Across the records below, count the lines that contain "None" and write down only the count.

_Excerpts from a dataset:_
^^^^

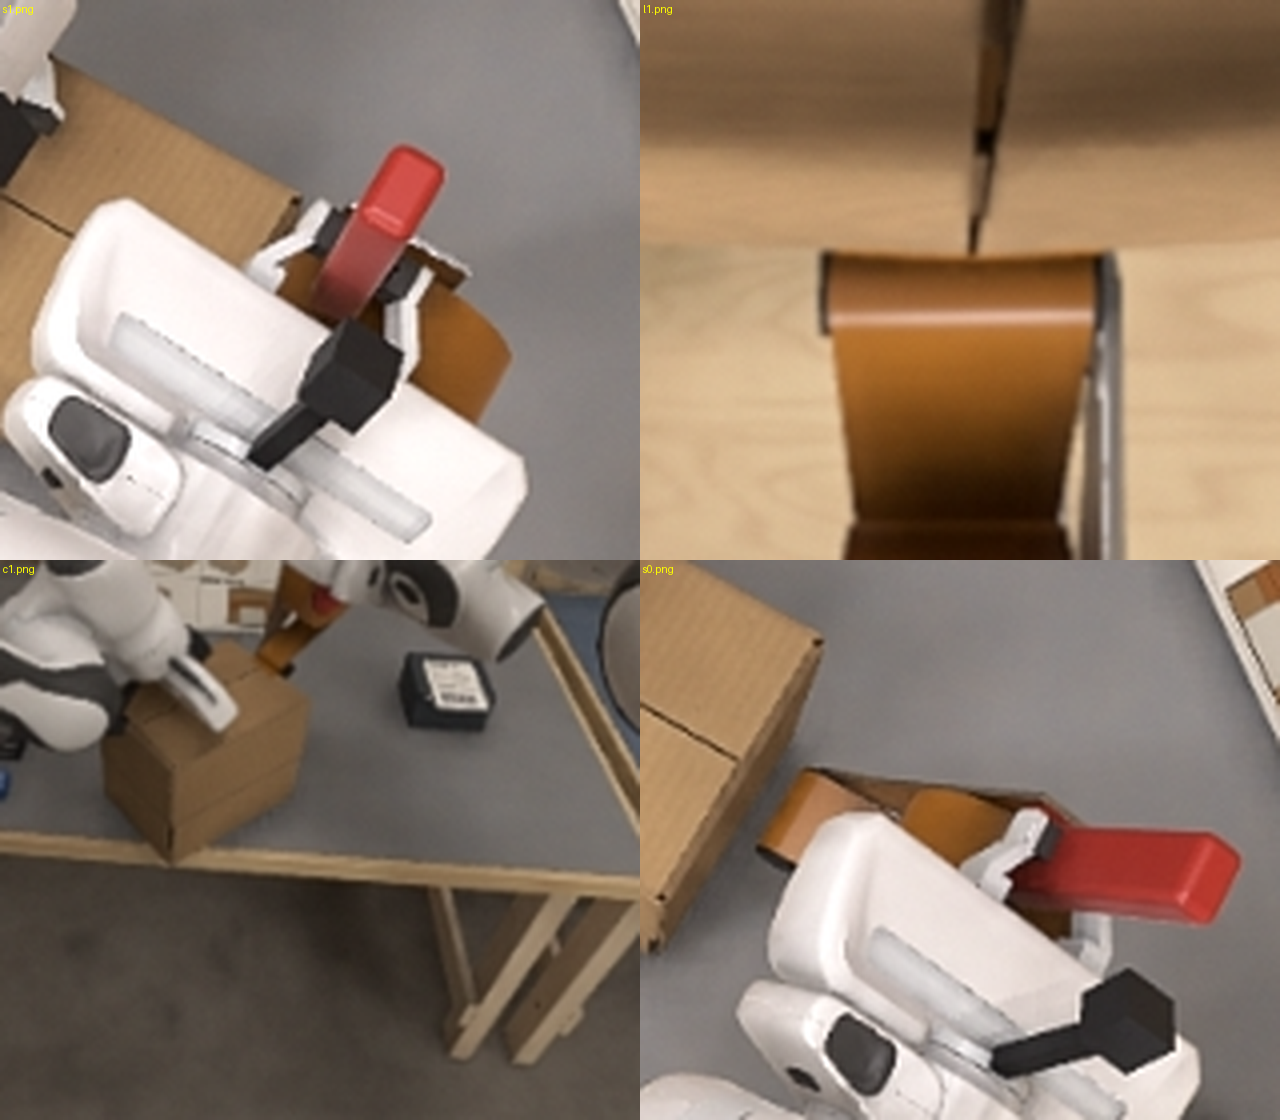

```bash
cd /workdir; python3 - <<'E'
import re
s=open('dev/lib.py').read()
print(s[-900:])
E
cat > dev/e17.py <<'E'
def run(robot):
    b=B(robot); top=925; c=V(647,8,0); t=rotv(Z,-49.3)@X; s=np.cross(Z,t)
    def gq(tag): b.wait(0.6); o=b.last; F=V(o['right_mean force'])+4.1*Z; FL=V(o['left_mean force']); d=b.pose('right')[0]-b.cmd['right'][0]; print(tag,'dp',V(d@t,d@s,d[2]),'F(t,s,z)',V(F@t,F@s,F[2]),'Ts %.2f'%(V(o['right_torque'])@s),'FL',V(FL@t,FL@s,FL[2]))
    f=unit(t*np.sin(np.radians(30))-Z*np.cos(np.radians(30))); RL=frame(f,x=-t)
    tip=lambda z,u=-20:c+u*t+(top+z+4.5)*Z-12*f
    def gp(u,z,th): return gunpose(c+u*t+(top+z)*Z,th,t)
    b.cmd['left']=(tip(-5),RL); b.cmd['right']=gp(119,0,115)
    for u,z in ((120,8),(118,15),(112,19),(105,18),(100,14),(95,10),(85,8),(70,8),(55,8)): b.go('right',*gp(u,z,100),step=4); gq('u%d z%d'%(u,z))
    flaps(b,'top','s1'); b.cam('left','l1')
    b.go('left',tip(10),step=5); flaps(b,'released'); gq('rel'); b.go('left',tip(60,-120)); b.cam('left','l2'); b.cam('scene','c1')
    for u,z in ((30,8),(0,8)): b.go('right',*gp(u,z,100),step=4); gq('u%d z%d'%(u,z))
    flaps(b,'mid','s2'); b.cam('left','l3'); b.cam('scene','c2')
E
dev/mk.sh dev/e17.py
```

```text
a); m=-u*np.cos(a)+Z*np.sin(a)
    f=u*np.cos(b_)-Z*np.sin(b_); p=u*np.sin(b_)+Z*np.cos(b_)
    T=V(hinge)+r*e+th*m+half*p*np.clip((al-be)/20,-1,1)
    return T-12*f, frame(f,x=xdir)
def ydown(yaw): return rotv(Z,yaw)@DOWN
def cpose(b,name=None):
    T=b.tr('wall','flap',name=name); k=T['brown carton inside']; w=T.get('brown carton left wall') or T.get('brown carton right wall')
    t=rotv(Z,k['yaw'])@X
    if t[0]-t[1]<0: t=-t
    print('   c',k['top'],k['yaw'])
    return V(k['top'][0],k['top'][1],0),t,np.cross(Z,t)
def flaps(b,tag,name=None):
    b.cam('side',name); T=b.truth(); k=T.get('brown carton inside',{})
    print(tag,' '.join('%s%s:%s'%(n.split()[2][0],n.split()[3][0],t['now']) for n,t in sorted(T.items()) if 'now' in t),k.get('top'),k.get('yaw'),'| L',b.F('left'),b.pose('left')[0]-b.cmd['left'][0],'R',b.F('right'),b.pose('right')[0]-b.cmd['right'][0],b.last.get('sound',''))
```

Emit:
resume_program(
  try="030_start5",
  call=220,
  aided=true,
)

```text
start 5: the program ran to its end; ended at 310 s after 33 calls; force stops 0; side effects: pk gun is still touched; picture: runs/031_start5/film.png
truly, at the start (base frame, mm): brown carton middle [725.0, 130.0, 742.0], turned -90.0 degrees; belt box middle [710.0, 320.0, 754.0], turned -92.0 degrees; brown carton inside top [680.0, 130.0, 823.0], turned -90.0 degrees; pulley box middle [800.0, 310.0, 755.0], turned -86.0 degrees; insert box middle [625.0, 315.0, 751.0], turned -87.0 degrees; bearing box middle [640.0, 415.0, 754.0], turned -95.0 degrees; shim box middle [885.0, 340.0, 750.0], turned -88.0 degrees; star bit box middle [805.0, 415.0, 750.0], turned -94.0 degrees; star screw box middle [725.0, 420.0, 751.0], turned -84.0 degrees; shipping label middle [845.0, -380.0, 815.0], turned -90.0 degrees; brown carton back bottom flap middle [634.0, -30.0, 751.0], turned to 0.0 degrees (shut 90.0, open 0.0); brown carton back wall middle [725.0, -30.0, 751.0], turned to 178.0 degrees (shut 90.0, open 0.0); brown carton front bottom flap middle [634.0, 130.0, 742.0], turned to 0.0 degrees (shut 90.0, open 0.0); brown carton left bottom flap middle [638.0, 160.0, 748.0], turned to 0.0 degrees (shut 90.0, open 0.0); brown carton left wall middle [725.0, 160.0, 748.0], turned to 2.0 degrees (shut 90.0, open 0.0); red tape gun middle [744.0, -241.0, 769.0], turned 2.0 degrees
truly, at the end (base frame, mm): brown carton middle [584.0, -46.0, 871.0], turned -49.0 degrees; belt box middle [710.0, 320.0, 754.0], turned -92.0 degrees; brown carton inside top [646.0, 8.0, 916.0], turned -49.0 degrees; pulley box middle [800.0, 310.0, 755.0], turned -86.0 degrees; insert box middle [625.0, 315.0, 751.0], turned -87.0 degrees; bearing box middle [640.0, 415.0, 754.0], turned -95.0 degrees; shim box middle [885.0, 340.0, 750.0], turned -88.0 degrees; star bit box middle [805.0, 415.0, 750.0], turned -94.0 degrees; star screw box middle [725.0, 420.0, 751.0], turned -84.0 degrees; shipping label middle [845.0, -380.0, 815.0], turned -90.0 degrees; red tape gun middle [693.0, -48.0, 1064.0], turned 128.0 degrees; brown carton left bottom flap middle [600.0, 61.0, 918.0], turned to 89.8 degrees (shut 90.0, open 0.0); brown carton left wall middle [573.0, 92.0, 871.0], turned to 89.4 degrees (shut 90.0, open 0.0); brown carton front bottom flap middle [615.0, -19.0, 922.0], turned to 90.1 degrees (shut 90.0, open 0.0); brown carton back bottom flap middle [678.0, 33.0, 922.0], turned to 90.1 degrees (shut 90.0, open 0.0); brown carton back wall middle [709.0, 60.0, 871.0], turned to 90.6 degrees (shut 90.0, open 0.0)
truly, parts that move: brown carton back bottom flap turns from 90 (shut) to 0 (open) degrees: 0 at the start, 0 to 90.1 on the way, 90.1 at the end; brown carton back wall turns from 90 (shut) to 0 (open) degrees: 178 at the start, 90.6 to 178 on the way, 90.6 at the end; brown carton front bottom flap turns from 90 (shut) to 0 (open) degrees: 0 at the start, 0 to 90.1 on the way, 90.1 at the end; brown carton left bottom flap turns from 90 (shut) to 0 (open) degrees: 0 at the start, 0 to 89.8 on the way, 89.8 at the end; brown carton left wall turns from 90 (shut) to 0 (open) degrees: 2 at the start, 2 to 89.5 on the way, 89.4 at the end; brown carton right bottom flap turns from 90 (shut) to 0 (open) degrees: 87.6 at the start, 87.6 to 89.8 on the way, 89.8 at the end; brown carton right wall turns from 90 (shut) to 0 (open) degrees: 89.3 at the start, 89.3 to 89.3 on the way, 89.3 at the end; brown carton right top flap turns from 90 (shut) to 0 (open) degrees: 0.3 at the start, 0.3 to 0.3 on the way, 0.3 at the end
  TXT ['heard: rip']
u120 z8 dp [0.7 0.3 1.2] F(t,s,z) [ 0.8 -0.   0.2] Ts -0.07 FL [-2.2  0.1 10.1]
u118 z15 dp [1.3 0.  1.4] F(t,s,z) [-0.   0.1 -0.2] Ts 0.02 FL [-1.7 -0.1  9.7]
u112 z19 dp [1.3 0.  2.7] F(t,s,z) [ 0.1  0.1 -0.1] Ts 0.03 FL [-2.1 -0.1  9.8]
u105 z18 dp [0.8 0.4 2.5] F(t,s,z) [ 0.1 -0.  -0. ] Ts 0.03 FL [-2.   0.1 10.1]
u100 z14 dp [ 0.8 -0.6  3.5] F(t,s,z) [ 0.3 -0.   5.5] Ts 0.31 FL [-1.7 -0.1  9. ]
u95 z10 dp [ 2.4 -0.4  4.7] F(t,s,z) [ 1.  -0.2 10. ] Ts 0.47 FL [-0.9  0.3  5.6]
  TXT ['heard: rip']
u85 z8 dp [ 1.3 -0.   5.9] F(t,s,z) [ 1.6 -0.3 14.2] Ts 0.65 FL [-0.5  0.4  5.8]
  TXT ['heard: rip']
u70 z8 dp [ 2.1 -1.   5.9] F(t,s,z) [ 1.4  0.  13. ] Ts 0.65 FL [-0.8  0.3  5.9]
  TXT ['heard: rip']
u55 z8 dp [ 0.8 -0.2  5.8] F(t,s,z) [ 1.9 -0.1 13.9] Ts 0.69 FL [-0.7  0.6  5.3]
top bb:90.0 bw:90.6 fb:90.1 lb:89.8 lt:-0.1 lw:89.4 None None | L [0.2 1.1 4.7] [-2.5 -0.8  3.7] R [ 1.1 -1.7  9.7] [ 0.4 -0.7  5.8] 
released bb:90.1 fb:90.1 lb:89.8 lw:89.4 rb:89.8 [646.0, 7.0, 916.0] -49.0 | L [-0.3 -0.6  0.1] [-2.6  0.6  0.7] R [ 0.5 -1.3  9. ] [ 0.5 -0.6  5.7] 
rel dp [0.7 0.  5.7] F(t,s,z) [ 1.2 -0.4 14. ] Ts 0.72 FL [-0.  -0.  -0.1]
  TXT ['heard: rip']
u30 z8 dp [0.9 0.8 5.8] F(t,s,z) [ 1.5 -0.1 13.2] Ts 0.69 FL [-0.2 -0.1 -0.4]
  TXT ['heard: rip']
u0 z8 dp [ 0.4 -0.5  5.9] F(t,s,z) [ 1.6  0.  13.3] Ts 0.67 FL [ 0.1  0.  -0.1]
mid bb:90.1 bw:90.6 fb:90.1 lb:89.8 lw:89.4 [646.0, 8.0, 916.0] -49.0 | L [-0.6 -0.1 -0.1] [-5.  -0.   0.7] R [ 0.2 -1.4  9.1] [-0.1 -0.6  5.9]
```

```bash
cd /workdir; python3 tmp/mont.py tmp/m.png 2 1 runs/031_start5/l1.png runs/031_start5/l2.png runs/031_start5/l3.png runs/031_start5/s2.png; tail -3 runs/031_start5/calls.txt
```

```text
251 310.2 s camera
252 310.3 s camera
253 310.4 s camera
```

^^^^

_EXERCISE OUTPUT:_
3